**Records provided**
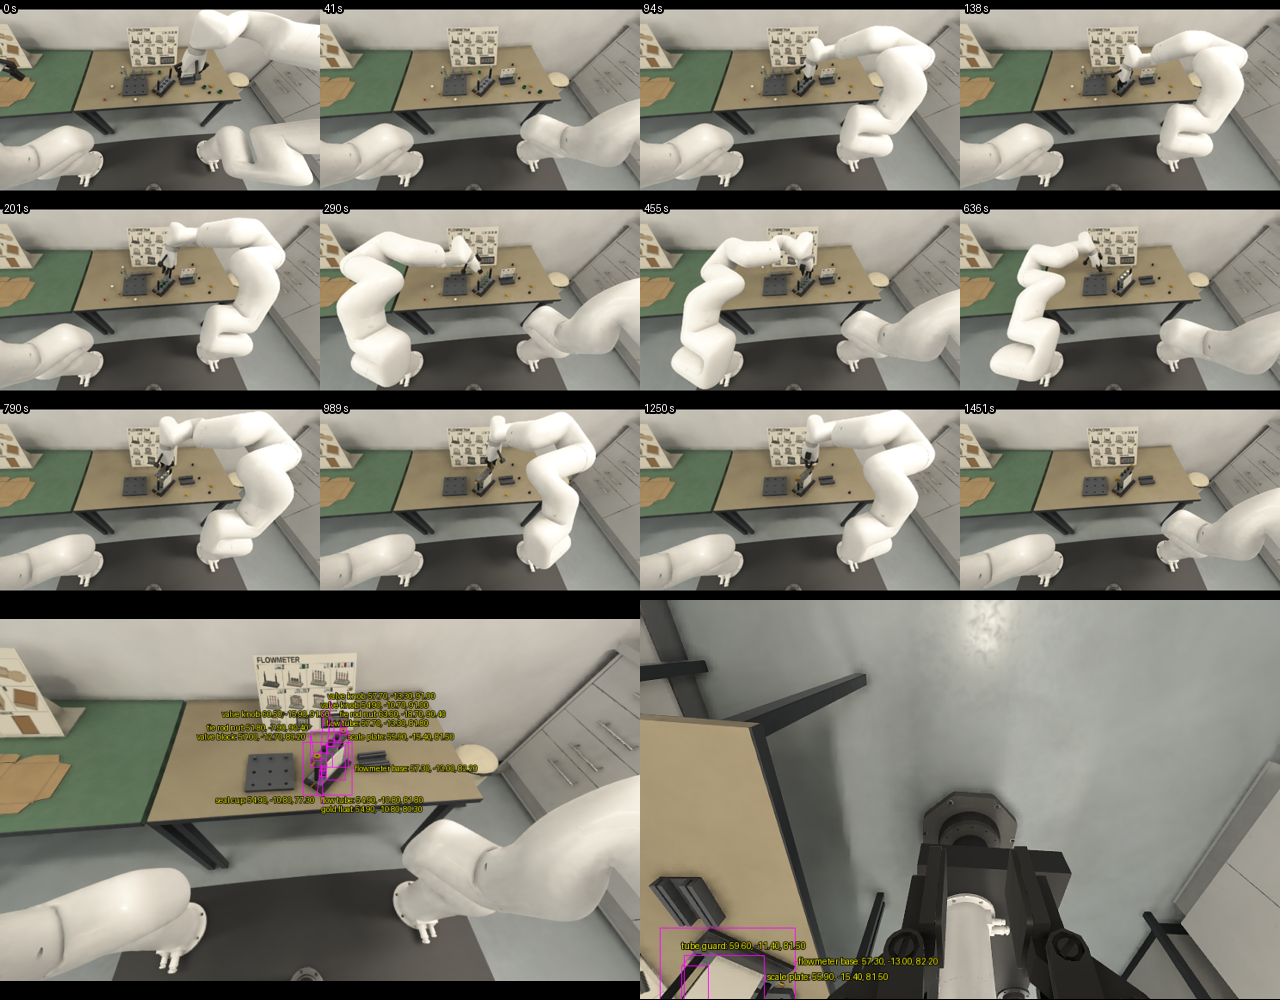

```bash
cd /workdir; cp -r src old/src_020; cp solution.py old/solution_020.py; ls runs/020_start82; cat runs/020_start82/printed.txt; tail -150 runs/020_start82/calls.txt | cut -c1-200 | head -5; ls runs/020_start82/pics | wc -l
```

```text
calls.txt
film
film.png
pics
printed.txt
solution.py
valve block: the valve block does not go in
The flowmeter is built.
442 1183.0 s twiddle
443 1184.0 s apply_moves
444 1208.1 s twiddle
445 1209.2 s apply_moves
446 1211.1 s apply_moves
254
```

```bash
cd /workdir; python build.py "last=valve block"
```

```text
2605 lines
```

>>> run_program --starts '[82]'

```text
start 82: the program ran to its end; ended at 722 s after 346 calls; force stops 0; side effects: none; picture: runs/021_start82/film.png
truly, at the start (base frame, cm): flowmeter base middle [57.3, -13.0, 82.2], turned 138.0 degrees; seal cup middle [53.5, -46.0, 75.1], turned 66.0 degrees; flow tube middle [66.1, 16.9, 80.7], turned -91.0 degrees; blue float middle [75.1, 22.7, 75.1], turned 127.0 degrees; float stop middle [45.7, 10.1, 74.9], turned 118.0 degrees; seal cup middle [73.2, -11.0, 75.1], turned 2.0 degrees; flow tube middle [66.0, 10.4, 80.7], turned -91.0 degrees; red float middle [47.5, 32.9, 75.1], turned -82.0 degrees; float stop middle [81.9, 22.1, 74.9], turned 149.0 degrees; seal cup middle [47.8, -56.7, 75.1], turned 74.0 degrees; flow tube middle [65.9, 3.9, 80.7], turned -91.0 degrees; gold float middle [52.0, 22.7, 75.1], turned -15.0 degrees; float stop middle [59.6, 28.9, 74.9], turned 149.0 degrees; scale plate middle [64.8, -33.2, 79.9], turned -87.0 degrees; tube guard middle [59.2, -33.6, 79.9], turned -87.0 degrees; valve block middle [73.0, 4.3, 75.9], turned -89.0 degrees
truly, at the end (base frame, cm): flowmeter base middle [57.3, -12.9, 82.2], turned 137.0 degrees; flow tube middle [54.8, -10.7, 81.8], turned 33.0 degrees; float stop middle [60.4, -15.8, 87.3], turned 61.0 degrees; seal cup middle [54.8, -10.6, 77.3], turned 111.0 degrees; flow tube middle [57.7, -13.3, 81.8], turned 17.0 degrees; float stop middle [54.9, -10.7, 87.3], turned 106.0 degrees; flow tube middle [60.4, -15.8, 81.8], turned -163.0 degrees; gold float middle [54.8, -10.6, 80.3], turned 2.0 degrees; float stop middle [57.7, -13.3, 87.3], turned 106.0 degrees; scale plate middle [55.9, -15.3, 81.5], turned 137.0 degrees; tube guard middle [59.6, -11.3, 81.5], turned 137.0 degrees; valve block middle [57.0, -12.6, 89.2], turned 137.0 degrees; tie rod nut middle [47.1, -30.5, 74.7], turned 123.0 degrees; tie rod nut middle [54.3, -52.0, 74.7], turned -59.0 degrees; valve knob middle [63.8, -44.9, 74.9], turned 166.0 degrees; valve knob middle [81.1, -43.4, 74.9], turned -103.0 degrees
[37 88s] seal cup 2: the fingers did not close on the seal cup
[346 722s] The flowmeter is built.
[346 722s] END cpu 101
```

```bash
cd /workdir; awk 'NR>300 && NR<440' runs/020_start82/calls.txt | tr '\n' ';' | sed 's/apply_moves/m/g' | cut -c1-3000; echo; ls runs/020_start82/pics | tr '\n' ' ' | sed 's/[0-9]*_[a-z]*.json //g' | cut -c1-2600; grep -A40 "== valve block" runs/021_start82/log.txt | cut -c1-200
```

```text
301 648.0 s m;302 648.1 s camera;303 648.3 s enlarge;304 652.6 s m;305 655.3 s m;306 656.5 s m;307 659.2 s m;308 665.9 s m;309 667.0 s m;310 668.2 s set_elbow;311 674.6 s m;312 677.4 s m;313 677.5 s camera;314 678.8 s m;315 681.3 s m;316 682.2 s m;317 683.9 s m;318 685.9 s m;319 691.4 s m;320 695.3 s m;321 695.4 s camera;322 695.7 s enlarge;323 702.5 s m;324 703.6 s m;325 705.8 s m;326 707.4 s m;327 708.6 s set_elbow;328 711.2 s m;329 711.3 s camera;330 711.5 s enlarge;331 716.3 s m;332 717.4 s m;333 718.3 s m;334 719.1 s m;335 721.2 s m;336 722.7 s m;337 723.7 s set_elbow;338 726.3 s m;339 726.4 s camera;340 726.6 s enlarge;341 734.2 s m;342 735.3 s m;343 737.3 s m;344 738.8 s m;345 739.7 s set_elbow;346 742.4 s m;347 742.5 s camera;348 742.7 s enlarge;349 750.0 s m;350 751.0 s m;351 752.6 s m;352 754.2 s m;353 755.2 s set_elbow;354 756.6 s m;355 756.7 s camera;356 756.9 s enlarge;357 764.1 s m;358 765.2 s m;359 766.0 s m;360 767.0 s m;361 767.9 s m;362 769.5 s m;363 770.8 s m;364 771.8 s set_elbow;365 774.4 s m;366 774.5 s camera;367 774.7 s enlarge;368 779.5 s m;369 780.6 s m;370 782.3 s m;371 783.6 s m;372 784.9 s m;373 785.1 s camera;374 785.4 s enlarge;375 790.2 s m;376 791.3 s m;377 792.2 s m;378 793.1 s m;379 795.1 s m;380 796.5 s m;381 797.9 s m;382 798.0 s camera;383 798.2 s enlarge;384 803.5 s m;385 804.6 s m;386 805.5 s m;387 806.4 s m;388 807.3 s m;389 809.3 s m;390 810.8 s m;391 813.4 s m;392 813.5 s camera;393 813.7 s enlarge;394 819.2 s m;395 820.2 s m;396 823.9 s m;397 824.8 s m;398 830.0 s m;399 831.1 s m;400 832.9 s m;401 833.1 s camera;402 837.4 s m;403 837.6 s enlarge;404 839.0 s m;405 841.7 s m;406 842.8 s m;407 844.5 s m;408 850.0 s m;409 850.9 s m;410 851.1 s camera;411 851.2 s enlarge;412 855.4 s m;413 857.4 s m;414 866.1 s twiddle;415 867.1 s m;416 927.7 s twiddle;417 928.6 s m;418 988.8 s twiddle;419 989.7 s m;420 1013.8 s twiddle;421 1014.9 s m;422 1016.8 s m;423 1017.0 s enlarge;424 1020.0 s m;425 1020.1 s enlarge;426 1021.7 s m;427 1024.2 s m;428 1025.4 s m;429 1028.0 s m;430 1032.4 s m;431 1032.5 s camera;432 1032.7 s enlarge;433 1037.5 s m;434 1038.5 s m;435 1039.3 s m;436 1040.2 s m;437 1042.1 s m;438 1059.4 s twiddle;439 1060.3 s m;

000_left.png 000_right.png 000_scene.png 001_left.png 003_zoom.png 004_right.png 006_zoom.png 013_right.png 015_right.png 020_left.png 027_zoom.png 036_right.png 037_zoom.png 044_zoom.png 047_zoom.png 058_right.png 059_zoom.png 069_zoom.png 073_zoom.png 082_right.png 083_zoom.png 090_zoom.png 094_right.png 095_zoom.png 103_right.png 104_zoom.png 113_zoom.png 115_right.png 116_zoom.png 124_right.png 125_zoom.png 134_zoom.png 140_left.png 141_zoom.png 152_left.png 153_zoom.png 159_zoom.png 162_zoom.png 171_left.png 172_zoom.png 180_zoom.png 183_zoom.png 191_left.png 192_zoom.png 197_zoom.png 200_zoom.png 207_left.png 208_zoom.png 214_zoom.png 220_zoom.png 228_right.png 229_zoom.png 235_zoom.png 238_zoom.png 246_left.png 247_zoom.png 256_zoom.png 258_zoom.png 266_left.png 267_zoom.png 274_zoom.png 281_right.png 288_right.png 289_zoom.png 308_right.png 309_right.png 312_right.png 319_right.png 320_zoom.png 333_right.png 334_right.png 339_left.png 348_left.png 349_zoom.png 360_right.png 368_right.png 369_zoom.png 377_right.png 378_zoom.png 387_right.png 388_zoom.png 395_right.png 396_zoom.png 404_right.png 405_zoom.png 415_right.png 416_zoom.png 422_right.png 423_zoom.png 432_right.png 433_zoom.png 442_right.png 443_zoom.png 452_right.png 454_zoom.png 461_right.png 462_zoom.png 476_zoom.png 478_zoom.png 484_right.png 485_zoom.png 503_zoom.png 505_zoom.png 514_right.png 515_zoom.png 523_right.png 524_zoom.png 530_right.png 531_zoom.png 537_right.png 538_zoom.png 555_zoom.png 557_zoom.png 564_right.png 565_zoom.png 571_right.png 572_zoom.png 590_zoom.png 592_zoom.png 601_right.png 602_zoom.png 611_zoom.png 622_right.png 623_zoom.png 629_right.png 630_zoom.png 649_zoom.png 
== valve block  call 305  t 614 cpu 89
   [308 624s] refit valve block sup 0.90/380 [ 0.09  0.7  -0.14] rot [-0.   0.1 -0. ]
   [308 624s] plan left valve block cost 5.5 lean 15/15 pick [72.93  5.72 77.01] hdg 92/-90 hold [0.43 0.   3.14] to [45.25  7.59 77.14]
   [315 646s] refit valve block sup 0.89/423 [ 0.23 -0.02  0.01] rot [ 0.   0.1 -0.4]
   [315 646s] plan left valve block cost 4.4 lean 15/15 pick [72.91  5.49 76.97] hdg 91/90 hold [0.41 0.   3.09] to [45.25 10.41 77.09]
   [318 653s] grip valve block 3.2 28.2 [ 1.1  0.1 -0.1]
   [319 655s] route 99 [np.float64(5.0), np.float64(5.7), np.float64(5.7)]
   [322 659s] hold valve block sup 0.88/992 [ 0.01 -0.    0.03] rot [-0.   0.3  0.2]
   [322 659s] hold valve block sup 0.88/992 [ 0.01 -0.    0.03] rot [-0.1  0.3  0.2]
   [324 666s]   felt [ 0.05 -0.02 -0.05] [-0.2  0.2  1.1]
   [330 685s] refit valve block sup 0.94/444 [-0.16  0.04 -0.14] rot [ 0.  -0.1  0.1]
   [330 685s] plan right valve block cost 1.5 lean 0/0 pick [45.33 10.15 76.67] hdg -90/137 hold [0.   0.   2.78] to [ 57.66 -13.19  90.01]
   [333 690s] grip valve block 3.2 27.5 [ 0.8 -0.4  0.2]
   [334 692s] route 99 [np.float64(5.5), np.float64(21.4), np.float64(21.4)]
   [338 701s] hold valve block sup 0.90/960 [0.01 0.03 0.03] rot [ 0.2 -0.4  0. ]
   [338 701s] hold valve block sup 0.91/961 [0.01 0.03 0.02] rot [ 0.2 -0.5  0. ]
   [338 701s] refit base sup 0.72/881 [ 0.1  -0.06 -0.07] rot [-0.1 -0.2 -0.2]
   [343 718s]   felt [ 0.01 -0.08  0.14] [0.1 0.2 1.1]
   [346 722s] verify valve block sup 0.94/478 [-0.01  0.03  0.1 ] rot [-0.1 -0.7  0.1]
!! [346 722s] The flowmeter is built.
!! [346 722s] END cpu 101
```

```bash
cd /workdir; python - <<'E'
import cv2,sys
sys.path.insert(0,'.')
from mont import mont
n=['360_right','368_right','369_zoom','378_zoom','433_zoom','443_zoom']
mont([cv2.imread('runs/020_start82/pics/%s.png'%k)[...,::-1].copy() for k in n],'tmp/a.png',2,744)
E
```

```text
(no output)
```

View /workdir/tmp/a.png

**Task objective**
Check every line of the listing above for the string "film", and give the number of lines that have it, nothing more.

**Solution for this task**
3